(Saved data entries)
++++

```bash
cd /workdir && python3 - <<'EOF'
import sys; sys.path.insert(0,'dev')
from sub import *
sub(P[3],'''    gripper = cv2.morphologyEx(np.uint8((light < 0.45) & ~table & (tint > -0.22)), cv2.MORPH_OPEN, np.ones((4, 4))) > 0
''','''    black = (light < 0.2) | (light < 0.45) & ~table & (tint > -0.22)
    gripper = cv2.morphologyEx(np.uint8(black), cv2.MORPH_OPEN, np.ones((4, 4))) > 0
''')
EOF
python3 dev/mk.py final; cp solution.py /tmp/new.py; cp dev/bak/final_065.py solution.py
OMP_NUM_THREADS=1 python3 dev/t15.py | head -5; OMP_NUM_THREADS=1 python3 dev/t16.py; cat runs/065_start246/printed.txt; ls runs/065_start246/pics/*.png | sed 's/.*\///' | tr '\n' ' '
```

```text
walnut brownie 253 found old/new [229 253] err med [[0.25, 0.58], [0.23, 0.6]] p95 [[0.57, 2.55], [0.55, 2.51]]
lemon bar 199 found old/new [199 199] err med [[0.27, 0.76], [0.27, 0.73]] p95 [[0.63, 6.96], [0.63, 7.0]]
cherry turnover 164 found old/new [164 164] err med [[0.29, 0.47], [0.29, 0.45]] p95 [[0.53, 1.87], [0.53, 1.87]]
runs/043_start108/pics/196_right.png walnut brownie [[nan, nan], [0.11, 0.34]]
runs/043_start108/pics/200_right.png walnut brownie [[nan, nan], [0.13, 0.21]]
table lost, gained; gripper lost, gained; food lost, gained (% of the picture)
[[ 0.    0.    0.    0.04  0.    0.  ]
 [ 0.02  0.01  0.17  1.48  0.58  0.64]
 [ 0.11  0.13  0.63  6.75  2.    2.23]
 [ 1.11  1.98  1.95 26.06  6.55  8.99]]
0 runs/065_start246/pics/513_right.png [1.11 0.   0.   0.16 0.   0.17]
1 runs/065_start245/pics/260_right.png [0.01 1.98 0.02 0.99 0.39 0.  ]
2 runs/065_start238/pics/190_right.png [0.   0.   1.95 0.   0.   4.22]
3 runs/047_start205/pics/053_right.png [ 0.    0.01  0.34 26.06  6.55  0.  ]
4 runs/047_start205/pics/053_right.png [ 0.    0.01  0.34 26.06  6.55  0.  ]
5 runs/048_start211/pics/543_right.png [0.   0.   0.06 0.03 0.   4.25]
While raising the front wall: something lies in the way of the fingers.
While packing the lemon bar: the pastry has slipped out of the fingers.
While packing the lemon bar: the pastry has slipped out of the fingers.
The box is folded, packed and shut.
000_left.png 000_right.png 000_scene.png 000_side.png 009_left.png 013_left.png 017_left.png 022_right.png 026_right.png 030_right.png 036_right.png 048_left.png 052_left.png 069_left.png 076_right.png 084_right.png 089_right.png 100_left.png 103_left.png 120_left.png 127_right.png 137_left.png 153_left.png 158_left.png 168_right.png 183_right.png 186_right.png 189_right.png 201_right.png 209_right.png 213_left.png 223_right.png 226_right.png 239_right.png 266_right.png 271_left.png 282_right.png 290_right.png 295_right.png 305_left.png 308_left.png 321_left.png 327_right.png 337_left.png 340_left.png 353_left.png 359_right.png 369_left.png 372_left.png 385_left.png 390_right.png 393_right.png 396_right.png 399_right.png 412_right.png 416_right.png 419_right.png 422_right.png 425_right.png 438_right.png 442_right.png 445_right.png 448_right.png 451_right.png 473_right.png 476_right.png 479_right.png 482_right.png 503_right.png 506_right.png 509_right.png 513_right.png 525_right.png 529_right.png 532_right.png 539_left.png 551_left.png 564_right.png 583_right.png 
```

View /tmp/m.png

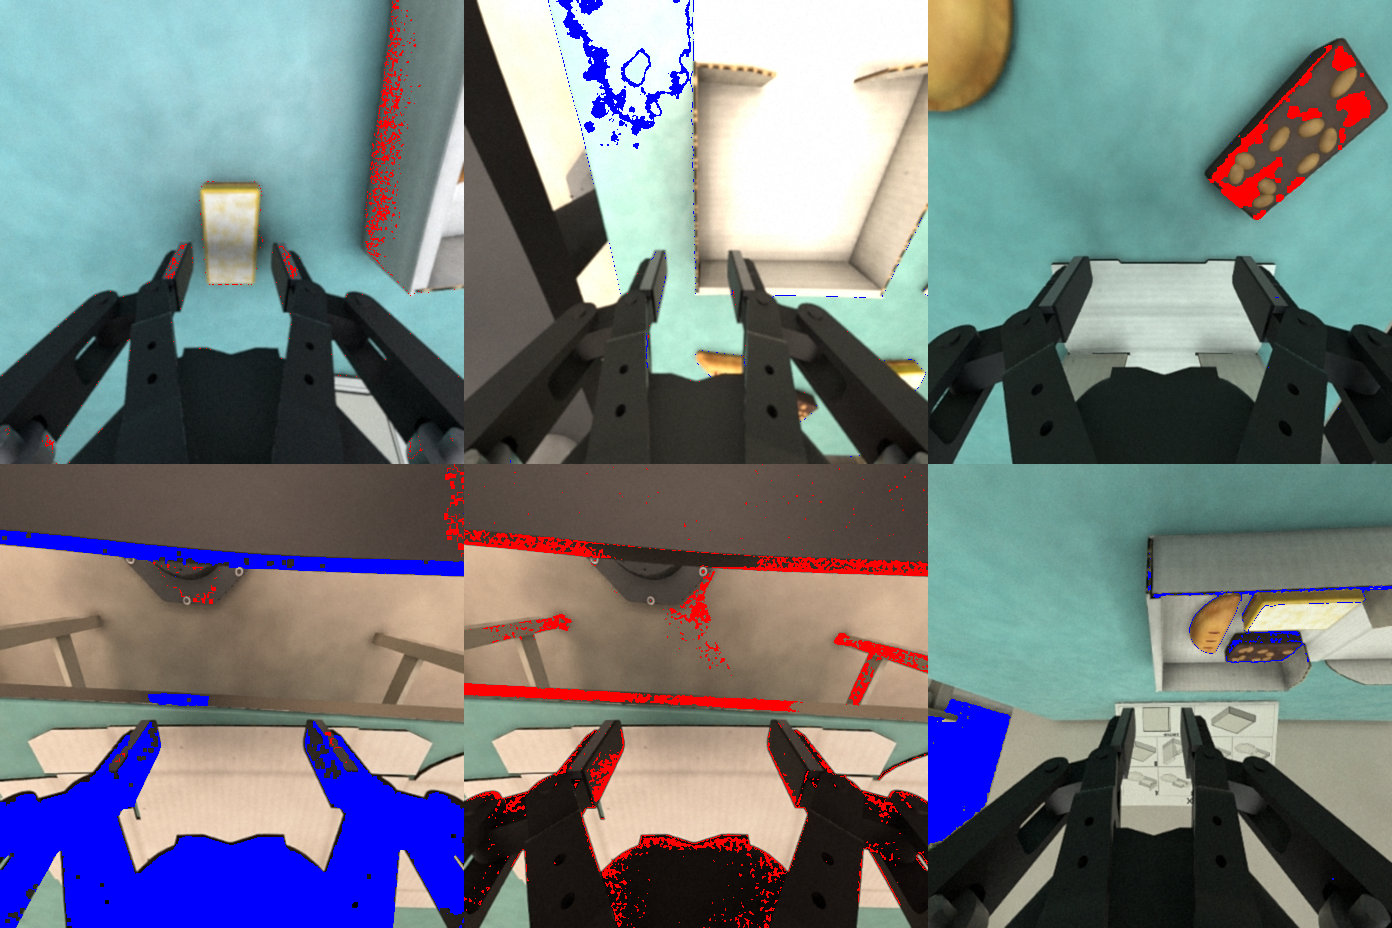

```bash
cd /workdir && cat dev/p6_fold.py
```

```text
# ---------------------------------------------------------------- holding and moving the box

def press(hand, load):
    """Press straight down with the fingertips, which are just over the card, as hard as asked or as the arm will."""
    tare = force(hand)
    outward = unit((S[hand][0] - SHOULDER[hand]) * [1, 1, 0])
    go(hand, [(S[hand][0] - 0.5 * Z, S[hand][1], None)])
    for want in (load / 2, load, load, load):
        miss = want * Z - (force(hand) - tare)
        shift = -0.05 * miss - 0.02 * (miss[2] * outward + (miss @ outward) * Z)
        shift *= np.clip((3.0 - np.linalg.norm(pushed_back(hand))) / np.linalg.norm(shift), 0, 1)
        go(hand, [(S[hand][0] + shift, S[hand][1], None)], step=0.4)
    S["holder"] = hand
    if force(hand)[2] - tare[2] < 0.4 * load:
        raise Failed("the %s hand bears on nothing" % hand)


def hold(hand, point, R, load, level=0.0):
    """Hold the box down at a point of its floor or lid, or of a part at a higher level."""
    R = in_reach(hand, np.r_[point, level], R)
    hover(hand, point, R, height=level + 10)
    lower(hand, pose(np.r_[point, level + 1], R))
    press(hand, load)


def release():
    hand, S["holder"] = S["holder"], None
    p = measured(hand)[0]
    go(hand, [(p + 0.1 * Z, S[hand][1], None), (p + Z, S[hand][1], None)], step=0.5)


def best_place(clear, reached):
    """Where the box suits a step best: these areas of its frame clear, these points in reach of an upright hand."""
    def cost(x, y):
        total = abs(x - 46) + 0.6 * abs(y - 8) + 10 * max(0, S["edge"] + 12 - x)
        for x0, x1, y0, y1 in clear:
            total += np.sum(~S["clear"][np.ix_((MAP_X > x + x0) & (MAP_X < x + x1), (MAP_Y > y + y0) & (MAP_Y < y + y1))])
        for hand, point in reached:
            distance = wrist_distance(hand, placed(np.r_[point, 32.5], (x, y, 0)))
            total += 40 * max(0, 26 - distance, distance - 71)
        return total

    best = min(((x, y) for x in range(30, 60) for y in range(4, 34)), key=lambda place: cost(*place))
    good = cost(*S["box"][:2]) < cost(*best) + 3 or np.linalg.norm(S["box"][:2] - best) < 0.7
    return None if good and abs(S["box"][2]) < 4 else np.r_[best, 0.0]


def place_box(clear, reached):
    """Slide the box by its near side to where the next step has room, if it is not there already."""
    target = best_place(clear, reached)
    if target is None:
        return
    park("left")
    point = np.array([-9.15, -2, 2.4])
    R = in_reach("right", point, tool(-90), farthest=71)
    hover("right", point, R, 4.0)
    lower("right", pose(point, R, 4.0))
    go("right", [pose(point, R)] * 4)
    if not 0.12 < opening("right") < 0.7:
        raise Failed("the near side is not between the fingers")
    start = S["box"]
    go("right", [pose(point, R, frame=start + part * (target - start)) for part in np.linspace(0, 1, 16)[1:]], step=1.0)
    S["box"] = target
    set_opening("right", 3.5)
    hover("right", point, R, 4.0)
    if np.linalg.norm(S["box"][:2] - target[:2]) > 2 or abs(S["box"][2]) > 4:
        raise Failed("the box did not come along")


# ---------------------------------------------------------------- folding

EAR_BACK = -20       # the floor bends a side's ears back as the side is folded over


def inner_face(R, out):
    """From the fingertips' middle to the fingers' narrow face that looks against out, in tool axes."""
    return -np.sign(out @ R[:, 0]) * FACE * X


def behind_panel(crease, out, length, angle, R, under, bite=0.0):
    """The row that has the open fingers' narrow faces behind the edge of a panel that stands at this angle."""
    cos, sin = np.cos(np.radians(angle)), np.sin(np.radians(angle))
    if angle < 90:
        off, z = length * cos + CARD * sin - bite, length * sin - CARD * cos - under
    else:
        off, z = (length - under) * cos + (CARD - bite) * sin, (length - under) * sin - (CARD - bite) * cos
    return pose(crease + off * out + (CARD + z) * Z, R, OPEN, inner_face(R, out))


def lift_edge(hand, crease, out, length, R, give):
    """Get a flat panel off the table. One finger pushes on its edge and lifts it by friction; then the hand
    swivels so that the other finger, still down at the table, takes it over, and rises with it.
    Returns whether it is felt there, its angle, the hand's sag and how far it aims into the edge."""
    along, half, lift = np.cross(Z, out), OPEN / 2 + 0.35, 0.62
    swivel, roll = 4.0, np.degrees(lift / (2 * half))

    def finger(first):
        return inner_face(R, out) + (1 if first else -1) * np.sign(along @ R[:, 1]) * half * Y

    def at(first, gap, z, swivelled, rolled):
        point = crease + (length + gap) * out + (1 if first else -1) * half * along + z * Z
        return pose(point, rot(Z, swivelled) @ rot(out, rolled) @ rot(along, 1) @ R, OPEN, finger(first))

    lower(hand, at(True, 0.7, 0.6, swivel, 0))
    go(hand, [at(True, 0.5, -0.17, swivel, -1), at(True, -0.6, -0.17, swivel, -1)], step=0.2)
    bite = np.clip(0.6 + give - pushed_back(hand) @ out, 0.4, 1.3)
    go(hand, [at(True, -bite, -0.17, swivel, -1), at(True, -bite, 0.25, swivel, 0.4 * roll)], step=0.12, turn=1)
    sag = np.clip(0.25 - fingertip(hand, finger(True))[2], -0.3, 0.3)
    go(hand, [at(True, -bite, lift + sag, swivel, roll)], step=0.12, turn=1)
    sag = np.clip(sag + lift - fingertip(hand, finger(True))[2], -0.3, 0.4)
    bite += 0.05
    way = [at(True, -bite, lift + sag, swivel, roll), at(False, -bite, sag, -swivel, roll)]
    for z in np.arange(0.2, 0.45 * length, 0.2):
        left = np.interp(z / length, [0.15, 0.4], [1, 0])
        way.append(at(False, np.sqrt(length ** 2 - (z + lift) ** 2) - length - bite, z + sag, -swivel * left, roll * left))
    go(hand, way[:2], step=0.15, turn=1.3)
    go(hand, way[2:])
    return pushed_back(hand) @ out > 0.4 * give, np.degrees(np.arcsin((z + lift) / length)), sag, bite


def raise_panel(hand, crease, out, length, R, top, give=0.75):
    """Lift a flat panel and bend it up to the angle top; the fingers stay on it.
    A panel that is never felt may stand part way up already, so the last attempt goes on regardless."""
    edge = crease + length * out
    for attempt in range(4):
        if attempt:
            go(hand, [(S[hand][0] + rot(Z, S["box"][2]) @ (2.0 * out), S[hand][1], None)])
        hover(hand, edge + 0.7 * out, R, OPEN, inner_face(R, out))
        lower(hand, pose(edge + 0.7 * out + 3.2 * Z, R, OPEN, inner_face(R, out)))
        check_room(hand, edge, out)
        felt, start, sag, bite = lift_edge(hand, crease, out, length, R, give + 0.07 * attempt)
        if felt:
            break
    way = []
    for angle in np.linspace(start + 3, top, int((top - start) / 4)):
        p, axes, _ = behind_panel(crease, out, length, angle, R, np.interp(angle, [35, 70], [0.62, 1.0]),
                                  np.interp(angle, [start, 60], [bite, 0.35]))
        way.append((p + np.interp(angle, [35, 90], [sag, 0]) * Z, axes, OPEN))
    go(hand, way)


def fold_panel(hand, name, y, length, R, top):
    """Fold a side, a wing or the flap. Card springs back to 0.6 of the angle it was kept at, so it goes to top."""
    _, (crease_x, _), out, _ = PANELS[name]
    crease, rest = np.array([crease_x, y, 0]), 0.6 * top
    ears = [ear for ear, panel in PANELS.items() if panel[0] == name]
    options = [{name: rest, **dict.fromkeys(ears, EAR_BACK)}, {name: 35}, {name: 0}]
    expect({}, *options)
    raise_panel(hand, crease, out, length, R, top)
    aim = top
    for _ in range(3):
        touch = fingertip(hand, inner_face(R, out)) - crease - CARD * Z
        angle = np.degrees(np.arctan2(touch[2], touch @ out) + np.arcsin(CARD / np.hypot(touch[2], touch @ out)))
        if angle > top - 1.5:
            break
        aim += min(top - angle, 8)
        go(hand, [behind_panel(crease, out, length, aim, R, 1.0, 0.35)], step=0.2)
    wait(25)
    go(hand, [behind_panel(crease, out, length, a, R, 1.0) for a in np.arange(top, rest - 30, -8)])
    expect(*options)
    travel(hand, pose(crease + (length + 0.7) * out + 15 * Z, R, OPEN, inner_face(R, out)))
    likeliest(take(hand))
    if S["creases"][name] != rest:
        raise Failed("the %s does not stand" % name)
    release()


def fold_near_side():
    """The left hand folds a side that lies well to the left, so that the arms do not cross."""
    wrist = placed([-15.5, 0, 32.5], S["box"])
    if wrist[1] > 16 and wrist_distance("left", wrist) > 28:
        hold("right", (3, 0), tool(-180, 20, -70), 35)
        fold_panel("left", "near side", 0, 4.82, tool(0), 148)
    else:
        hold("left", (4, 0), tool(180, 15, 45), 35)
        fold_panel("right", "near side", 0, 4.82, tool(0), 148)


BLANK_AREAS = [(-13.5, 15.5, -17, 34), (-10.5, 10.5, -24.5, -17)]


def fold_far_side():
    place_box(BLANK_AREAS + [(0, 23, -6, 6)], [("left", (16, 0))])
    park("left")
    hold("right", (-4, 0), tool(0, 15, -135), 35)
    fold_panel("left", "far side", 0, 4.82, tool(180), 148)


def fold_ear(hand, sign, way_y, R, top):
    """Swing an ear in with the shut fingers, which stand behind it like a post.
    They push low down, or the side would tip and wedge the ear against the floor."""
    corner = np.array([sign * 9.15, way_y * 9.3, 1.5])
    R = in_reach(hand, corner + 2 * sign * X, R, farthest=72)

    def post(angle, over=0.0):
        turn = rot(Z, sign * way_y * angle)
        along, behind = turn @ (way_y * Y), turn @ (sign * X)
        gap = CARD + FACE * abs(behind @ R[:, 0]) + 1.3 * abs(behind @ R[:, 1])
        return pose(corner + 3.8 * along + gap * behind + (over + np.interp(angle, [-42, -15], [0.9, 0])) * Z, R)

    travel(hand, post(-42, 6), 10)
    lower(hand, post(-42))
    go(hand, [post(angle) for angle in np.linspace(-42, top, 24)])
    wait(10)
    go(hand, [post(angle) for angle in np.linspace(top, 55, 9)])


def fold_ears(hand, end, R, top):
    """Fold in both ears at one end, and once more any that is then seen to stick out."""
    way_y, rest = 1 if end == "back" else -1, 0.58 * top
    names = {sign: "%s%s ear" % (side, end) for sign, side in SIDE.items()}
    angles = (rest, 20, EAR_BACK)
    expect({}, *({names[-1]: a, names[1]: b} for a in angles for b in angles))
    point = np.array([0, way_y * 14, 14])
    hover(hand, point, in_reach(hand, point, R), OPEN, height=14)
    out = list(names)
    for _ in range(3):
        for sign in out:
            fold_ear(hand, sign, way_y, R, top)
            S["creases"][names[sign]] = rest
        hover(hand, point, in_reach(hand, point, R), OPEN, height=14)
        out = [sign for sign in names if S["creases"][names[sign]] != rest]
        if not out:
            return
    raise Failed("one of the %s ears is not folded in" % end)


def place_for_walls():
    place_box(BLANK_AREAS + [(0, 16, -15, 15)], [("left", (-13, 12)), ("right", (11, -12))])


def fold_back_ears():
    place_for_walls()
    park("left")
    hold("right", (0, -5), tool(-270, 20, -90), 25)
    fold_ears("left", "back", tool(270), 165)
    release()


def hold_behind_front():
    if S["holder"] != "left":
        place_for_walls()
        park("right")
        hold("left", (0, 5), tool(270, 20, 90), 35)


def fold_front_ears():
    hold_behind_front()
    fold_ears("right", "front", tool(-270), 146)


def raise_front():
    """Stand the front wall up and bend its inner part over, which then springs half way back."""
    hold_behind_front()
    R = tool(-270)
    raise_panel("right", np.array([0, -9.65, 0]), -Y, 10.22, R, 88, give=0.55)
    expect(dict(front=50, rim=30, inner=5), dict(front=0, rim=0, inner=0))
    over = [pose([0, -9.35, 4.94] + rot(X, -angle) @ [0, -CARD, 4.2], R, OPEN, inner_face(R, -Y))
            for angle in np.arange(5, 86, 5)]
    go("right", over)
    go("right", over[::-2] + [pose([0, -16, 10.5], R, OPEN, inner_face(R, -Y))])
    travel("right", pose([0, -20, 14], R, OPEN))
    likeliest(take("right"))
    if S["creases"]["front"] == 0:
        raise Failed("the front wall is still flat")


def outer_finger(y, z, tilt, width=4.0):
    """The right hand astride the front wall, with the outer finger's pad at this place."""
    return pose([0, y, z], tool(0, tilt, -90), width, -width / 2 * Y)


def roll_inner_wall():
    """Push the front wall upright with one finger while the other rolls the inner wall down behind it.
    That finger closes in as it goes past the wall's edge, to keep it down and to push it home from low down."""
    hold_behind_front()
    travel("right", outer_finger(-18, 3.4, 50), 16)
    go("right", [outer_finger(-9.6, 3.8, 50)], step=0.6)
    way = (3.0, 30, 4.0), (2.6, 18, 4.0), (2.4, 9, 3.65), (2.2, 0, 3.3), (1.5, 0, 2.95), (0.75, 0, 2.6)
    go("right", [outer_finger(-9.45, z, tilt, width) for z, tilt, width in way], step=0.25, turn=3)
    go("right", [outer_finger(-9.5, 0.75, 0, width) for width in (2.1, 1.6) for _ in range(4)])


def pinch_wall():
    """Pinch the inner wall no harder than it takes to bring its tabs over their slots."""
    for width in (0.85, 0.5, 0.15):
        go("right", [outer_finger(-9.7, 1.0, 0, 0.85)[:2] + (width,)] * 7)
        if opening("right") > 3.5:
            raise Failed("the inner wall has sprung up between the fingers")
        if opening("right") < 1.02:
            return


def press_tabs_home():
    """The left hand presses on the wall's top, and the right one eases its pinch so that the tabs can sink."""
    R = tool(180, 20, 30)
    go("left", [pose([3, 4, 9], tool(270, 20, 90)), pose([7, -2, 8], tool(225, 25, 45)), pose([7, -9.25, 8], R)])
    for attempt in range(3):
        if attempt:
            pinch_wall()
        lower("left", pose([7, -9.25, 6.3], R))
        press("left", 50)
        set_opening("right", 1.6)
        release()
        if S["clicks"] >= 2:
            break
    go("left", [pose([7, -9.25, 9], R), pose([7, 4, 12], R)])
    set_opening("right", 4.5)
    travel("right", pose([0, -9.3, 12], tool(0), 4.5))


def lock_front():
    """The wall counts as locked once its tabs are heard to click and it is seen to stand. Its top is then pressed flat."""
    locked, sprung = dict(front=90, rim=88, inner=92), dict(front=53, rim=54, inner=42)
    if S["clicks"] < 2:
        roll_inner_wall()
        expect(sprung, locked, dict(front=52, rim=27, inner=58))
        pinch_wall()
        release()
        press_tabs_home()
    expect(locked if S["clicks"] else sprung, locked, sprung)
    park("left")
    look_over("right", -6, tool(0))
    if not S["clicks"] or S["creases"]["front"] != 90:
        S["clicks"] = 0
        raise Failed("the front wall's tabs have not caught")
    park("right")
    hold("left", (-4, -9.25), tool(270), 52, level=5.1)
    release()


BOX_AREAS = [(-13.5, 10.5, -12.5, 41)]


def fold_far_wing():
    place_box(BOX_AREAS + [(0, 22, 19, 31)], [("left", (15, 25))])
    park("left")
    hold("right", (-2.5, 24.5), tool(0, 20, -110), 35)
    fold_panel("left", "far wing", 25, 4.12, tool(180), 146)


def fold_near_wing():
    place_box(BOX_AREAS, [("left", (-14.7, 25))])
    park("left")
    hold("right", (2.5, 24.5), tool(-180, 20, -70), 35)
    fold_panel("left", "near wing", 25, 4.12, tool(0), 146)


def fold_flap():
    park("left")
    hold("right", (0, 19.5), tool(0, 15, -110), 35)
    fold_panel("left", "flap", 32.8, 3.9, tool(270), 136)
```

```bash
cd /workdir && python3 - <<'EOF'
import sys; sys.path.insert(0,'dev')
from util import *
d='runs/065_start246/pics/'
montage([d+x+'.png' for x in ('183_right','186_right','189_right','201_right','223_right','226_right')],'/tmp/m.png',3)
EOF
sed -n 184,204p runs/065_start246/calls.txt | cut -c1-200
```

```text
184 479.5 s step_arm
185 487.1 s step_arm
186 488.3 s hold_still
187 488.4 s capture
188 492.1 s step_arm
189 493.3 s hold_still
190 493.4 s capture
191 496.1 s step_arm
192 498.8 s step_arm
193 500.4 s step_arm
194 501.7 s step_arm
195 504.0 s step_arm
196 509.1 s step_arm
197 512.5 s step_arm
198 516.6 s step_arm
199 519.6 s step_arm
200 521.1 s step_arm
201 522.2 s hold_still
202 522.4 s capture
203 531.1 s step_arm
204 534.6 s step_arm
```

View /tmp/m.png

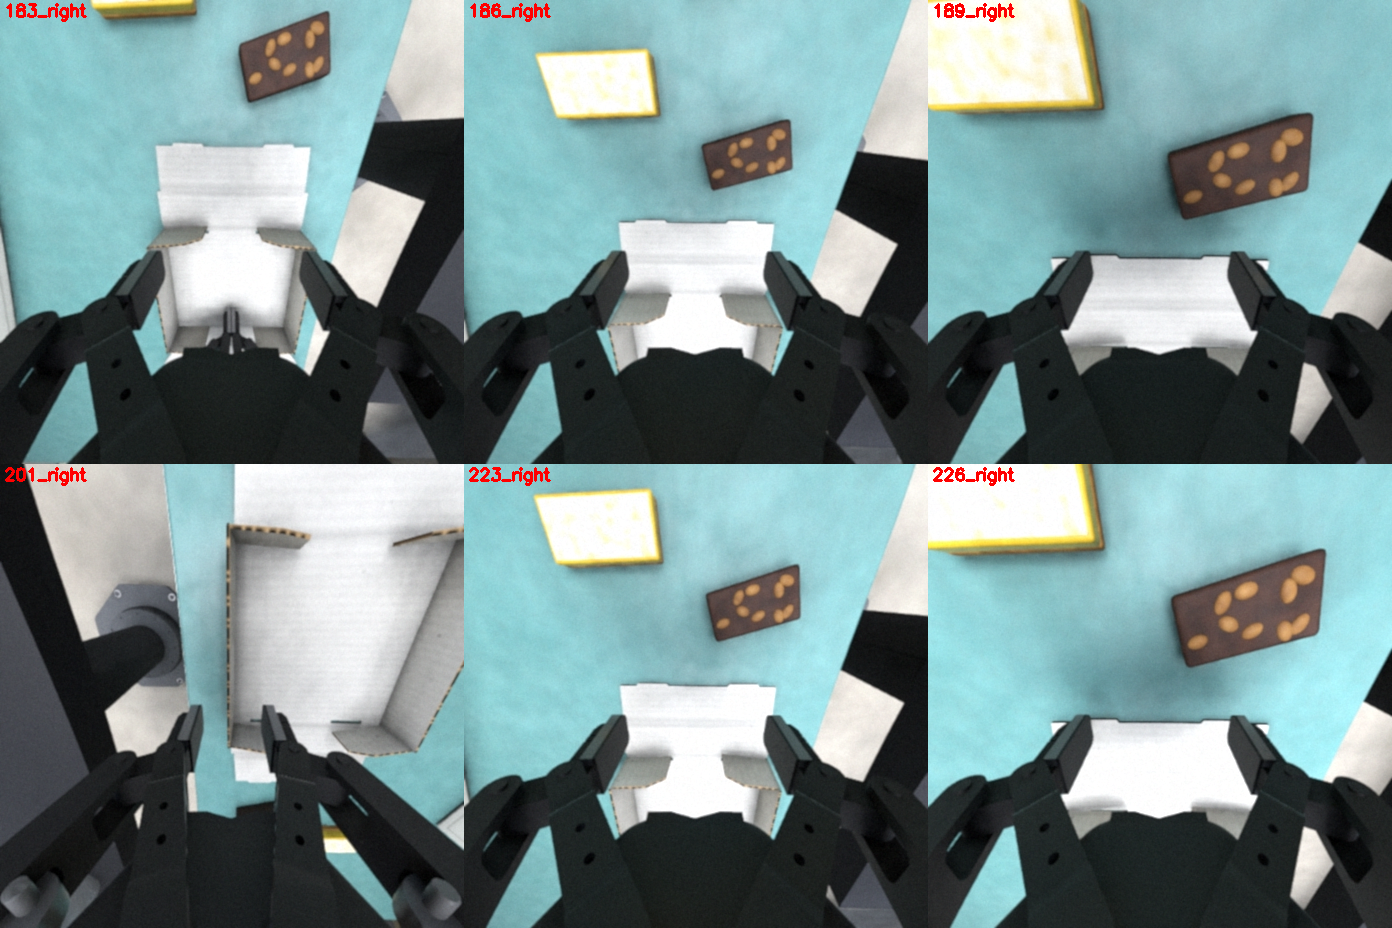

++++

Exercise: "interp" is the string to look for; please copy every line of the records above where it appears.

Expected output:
        left = np.interp(z / length, [0.15, 0.4], [1, 0])
        p, axes, _ = behind_panel(crease, out, length, angle, R, np.interp(angle, [35, 70], [0.62, 1.0]),
                                  np.interp(angle, [start, 60], [bite, 0.35]))
        way.append((p + np.interp(angle, [35, 90], [sag, 0]) * Z, axes, OPEN))
        return pose(corner + 3.8 * along + gap * behind + (over + np.interp(angle, [-42, -15], [0.9, 0])) * Z, R)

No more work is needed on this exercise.